A WBCP member encounters wildlife vendors and reports them to the police

photo by James Biron

ILLEGAL WILDLIFE VENDORS
by James Biron

“If not me, then who will?” “If not now, then when?” These were the questions that flashed in my mind when I saw three men selling bundles of birds along the national highway in Polangui, Albay. I did not hesitate to head straight for the police station to report the illegal wildlife vendors.  Fortunately or unfortunately, depending on how you view it, the police station is located just about 200 meters from the vendors were selling the birds.

Oblivious of the existence of R.A. 9147 or the Wildlife Act, the police officers were somehow hesitant to act on my report. It took some prodding before the officers obliged to conduct the arrest. I led them to where the vendors were and they apprehended the perpetrators of the crime. The expression on the faces of the vendors showed shock. It seemed that they were unaware that they were committing a crime at that very moment.

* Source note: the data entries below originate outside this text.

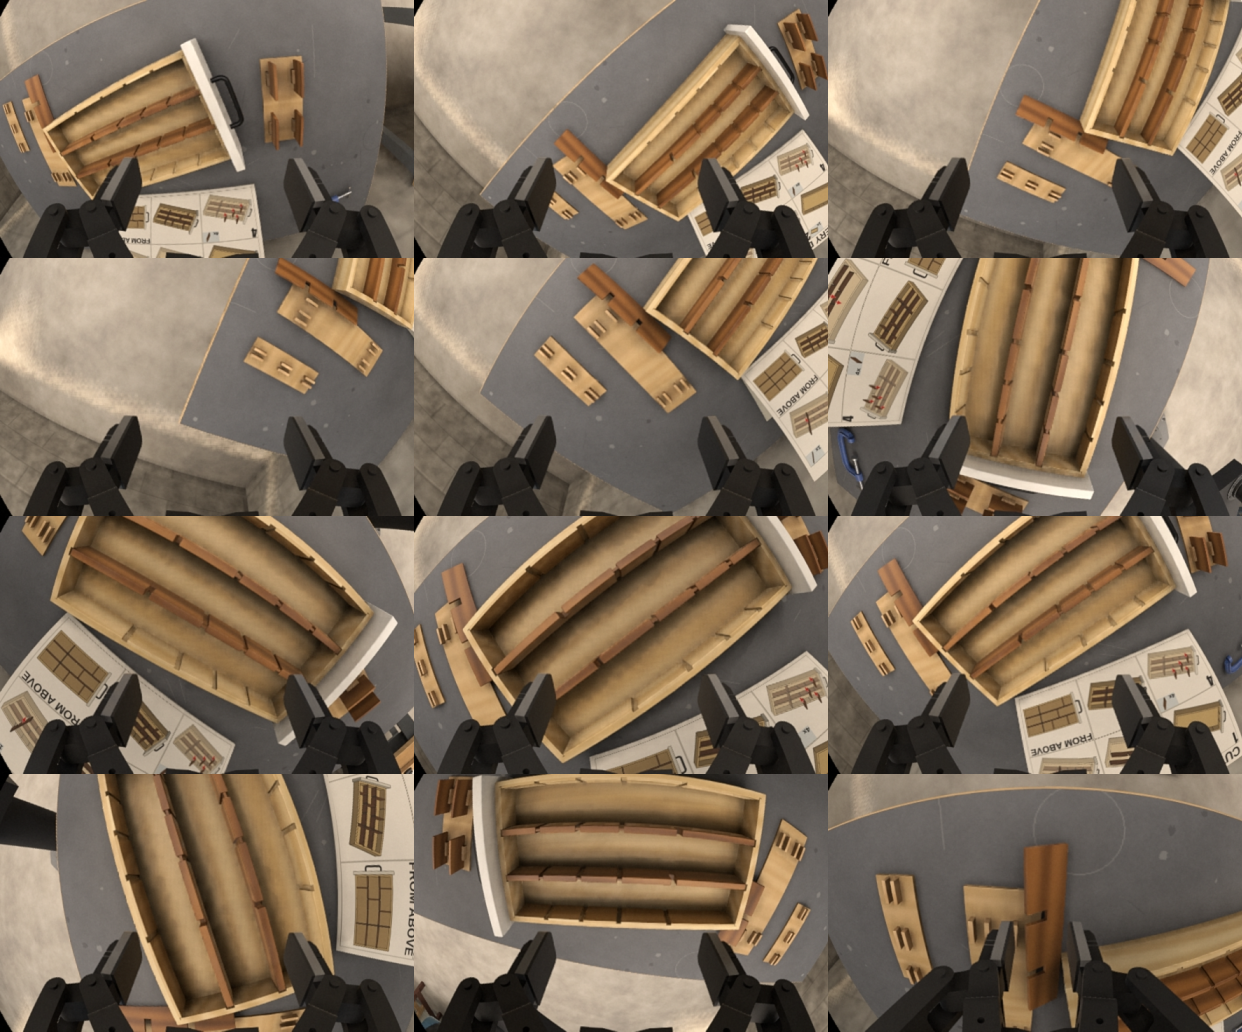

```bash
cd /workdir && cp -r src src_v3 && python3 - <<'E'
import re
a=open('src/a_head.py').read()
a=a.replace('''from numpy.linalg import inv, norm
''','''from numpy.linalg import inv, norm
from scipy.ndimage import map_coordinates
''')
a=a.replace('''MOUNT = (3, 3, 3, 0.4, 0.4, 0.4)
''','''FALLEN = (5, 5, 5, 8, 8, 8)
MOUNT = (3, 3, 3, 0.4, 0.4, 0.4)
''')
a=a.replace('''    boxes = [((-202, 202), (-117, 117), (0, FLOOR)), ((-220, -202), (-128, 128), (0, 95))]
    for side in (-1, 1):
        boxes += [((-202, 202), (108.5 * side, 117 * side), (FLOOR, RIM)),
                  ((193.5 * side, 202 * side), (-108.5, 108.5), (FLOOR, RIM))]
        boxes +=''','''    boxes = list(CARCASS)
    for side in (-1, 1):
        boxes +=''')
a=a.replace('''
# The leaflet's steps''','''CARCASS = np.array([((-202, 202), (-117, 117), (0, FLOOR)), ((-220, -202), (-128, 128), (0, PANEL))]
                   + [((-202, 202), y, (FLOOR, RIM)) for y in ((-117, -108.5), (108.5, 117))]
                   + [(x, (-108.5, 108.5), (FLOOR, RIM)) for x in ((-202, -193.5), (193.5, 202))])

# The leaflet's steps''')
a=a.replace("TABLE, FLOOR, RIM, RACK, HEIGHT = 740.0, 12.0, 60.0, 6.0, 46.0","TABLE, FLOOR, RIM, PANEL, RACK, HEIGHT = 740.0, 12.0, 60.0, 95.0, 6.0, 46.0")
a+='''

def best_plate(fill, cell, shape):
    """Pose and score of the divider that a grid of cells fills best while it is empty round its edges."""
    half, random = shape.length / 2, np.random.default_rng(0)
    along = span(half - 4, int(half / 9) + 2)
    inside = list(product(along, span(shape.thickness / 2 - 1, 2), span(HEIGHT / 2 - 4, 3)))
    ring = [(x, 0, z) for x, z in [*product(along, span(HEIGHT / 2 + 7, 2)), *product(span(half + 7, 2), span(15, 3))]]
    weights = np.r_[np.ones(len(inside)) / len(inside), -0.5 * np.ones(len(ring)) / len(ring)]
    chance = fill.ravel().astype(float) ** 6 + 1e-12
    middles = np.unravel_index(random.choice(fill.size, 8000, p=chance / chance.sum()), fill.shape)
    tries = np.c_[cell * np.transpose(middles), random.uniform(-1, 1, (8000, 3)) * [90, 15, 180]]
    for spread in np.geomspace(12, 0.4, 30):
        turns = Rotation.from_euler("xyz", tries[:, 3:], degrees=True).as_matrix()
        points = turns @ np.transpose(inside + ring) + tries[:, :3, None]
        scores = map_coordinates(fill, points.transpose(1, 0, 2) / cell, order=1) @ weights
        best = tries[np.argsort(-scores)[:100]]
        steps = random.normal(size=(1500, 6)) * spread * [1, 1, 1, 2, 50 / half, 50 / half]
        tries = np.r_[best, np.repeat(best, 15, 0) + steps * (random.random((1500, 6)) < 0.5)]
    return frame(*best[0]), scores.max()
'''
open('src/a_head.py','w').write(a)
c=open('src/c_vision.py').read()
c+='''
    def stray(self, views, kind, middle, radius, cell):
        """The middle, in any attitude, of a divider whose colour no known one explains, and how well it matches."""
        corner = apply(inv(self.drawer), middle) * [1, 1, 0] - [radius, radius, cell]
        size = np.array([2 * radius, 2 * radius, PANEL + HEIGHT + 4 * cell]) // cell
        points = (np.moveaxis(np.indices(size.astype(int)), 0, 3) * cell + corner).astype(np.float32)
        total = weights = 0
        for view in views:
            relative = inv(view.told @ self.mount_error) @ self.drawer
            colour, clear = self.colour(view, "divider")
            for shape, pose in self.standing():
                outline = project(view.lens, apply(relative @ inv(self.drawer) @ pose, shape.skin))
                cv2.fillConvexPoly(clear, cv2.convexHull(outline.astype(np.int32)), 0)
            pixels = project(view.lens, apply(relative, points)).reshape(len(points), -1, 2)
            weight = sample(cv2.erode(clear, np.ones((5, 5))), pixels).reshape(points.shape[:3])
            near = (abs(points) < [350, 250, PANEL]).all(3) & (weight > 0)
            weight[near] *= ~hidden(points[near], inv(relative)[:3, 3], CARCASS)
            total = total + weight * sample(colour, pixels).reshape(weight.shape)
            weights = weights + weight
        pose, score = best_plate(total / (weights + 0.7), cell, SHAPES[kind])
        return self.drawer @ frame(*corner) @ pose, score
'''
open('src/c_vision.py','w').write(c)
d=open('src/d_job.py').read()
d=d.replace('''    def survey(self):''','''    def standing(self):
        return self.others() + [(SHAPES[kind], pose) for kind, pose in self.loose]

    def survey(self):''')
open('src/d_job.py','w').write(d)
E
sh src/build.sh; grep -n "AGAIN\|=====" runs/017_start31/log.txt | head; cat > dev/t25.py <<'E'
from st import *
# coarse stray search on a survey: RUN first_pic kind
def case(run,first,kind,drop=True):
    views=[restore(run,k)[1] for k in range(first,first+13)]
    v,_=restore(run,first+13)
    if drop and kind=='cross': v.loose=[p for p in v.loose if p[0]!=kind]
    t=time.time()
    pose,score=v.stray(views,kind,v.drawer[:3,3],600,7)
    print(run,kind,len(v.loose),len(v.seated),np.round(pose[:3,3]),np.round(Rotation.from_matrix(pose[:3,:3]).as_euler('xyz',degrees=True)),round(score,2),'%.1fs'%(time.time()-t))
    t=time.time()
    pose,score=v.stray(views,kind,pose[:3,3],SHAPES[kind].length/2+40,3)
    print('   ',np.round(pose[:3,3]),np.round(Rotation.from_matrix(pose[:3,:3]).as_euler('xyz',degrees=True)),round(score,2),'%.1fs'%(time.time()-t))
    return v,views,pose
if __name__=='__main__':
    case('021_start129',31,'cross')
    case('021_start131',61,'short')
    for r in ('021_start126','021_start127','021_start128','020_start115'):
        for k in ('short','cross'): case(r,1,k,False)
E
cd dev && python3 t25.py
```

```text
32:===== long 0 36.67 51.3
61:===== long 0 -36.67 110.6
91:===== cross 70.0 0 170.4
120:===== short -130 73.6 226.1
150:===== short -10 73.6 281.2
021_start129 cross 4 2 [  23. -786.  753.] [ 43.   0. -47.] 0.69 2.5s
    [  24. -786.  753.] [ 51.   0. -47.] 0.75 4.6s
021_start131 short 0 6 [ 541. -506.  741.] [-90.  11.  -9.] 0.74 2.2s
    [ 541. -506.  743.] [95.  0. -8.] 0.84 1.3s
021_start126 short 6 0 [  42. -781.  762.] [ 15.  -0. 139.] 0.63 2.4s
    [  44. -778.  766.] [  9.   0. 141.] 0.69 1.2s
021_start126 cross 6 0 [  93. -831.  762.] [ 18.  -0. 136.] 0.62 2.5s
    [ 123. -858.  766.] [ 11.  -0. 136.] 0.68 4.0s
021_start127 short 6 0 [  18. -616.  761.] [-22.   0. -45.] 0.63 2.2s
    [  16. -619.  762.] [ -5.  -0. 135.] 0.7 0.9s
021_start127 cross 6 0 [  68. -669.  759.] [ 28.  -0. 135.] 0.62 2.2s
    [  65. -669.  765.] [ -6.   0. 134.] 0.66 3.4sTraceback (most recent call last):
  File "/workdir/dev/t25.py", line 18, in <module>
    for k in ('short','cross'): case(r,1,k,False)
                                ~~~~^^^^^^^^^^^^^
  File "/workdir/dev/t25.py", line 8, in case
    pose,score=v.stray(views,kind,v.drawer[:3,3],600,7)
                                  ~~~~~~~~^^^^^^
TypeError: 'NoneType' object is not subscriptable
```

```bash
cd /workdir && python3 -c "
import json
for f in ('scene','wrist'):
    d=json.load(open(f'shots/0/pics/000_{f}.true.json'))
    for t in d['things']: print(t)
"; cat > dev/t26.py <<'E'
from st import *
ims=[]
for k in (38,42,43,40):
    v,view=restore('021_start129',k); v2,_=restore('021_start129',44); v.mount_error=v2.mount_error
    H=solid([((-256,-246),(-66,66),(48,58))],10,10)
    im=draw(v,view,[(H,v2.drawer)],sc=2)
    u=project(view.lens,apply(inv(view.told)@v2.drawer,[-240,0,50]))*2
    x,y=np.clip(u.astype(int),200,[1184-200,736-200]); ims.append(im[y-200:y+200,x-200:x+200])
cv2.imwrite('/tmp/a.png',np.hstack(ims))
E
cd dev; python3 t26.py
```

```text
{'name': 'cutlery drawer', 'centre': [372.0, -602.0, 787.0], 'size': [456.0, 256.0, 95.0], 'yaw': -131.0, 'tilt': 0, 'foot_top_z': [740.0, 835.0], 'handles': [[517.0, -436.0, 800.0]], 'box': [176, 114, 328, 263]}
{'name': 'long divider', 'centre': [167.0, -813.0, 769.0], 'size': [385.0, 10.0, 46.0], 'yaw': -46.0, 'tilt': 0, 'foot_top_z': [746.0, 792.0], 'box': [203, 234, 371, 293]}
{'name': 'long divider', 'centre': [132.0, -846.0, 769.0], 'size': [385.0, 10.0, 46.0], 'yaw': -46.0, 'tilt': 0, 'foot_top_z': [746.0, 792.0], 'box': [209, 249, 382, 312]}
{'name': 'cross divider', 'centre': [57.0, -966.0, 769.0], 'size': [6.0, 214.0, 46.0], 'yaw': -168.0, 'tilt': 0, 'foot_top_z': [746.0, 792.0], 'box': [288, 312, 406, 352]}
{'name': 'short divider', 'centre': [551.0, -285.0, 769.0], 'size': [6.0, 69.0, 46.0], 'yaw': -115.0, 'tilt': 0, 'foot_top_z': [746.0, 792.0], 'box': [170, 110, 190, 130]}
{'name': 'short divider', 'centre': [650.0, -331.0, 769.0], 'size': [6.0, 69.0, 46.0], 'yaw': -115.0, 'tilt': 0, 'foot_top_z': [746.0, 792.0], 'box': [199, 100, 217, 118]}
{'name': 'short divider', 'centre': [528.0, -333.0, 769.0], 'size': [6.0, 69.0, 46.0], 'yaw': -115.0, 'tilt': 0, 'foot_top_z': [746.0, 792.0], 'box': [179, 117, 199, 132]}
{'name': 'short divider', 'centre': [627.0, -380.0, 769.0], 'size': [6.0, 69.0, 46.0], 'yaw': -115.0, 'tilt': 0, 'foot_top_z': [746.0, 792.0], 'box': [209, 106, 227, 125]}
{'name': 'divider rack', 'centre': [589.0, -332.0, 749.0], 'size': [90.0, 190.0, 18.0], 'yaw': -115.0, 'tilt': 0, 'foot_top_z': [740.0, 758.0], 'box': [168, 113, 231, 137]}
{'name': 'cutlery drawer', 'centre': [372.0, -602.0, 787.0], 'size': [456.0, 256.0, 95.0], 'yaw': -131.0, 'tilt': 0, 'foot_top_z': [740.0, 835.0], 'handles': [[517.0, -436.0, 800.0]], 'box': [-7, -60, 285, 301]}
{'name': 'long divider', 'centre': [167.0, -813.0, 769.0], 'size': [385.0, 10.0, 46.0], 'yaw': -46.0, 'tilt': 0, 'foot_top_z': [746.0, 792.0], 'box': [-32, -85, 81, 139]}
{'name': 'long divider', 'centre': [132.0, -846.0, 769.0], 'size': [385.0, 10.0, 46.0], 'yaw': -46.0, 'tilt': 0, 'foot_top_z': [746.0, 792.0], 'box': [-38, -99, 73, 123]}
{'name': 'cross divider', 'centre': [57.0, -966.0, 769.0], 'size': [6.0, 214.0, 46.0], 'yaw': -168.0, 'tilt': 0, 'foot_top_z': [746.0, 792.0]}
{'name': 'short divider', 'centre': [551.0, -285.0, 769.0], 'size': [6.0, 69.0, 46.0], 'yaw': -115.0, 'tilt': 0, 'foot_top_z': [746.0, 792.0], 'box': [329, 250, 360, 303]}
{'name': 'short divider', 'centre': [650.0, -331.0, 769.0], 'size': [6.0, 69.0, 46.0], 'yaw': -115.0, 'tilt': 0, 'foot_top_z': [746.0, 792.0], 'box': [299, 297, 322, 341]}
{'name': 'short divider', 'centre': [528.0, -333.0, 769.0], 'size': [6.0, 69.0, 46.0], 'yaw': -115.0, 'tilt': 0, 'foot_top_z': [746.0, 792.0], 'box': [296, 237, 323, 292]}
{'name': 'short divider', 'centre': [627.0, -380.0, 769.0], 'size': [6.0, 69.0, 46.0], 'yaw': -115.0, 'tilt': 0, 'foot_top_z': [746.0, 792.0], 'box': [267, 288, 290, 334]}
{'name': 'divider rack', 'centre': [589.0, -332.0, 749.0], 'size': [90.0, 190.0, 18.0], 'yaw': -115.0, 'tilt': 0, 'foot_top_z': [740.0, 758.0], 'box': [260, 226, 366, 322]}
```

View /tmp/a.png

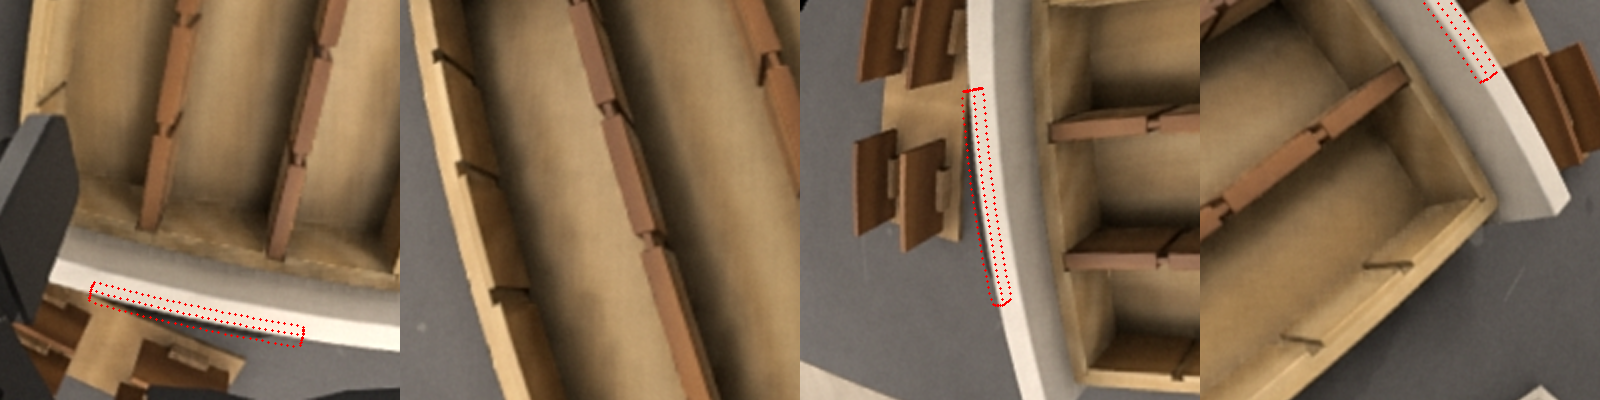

I went back to the police station with the vendors and the police. There, I examined the bundles of birds and I was dismayed by what I saw — different species of snipes and rails  tied by their feet upside down, helpless. Some were even lifeless.  There was even a solitary Philippine duck, an endangered bird, among the catch.

I left the station after the police report was written, trusting that the police officers would do their duty and do what should be done with respect to the vendors and the captive birds. It’s possible however that the police officers may not perform their duties and eventually release the vendors. These were beyond my control, but I hope I left the message that birds should not be hunted for food nor serve as pets, they have a role in our ecosystem and as such they should remain in the wild.

I posted some pictures of the incident in my FB profile and that post received a number of comments. Many lauded me for the effort.  There were some who said that those snipes were good for adobo! The more controversial topic in the comments was on the issue of depriving the poor hunters and vendors of their livelihood and imprisoning them for making a living out of selling the birds. To this objection, Ms. Anna Gonzales, then Vice President and now the President of the WBCP posted this reply: “True compassion is to show the righteous path. If we give excuses for the poor to steal from themselves and their future we are depriving them of the dignity they deserve. There are alternatives, but they must also know that they have done wrong. And we are not doing this because they are poor. The WBCP is equally strict with the rich, and in fact, even more so.”

This message reverberates and continues to kindle the fire in the hearts of WBCP members like Karen Ochavo, Gina Mapua, Tonji and Sylvia Ramos, Atty. Ipat Luna as well as non-members  as shown by the recent successes in informing hunters and vendors about the illegality and effects of their conduct and even in releasing captive birds back to the wild.

I hope that you, as a member of the WBCP or just an ordinary citizen who wants an end to wildlife destruction, will be inspired to do your share. If you see a hunter or a wildlife vendor, don’t be afraid and do what should be done, remember these questions, “If not me, then who will?” “If not now, then when?”